Ashley Vance had a story on theregister last week about Microsoft's use of an article in Fortune Magazine to communicate a patent threat. Here's his summary paragraph:
It would seem that Microsoft now relies on the likes of Fortune to perform scoldings. The software maker, as you've no doubt heard, placed a terse article with the publication. In the piece, both Microsoft CEO Steve Ballmer and top lawyer Brad Smith go after the free/open source crowd, saying 235 Redmond patents have been violated - 42 of them in the Linux kernel, 65 in the GUI (graphical user interface), 45 in OpenOffice, 15 in e-mail and another 68 scattered across various other packages.
What caught my eye in the comments was a heading "Apologies to Flanders and Swann" which, sadly, did not live up to its billing. The one below it, however, has much to recommend it:
Posted Monday 14th May 2007 21:13 GMT
If Linux is using all this patented Mugrosoft code why are they so much better?! Apparently Mugrosoft views Linux as a threat since they would not bother unless there really is a viable business/GPL model for Linux. The sad fact is Mugrosoft is on the way out, Vista is a Blackhole, the security problems are interfering with other software releases. The gaming side of things is notably unprofitable. Visual Studio and C# are not attracting as many developers as python and php unless you count corporate shills onboard for all the freebies. Mugrosoft Server software is apparently working now but with this kind of irresponsible market behavior why would an IT department spend the cash to become dependent on the unwieldy and seemingly abusive Mugrosoft model of programming and corporate bullying?
I liked this for two main reasons: first, it's true that I'm not big fan of "Windoze" but "Mugrosoft" has appeal - and not least because I can forcibly mis-pronounce it as "mugyourself." Secondly, I was intrigued because the mistake he makes in the first sentence - confusing patent infringement with code copying - is interesting. Is this just sloppy thinking or an off-shoot of what I see as the Groklaw campaign to misrepresent the SCO case to its constituency?
Equally hilarious in the mouth meets foot category were Torvald's comments as reported by information week in which he first asserts that all the fundamental OS design work was done well before both Linux and Windows, and then contradicts his own logic by asserting that any Microsoft patents revealed by Microsoft could be worked around in the code.

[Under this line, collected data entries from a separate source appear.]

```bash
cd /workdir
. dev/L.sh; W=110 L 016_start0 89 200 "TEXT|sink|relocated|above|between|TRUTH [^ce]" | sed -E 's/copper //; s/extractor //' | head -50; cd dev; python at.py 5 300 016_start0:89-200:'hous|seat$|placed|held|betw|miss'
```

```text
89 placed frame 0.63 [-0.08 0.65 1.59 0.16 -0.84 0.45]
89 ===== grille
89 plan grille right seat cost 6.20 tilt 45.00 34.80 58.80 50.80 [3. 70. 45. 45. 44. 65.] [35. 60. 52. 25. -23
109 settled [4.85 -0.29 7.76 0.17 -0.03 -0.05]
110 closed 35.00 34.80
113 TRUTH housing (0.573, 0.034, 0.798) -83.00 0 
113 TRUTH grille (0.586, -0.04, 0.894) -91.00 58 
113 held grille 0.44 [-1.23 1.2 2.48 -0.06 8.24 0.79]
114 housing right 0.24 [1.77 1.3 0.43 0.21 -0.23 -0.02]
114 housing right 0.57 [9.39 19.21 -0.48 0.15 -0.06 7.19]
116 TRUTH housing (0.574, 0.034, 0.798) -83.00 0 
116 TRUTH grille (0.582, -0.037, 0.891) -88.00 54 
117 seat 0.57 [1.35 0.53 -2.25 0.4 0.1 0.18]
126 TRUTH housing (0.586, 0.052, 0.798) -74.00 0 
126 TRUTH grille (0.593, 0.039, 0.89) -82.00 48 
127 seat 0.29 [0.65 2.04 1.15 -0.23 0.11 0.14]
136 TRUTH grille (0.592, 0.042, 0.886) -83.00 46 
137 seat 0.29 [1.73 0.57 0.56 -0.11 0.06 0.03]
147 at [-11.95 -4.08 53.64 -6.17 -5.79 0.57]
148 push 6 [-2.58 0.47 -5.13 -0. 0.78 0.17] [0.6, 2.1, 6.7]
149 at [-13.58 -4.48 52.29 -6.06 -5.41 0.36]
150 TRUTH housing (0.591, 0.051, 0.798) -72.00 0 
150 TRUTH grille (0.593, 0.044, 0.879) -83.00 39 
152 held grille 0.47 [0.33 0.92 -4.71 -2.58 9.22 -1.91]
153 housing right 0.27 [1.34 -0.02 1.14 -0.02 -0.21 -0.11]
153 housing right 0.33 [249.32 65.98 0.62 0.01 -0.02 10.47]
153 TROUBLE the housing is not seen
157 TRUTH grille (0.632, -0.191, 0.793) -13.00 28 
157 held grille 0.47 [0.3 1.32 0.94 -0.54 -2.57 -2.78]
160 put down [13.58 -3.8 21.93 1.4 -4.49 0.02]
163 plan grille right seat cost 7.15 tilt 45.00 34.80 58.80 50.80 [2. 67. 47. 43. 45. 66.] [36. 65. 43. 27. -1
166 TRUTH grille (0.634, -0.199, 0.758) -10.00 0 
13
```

All irony aside, however, I think people are missing the big picture here - many of Microsoft's recent actions respond to a strategic threat: that posed by Red Hat's support for the Gelernter inspired interface on the $150, hundred dollar laptop. When Red Hat announced OLPC support Microsoft lowered third world Windows prices, various Wintel hardware contractors raised prices to the laptop project (and lowered them for Intel's non lifestreams based "classmate"), and now Microsoft is again rattling the patent sabre - why? because both sides are taking hostages as they face off over whether or not to bring Lifestreams to the market.
And that's important, because Lifestreams is simply better: not another GUI on the MacOS, KDE, or Windows model, but a better interface idea expressed quite differently - and were it to come to the mass market it could easily blow Windows away - and take Microsoft's strategy of letting Apple educate the market and then selling a me-too version to the masses with it.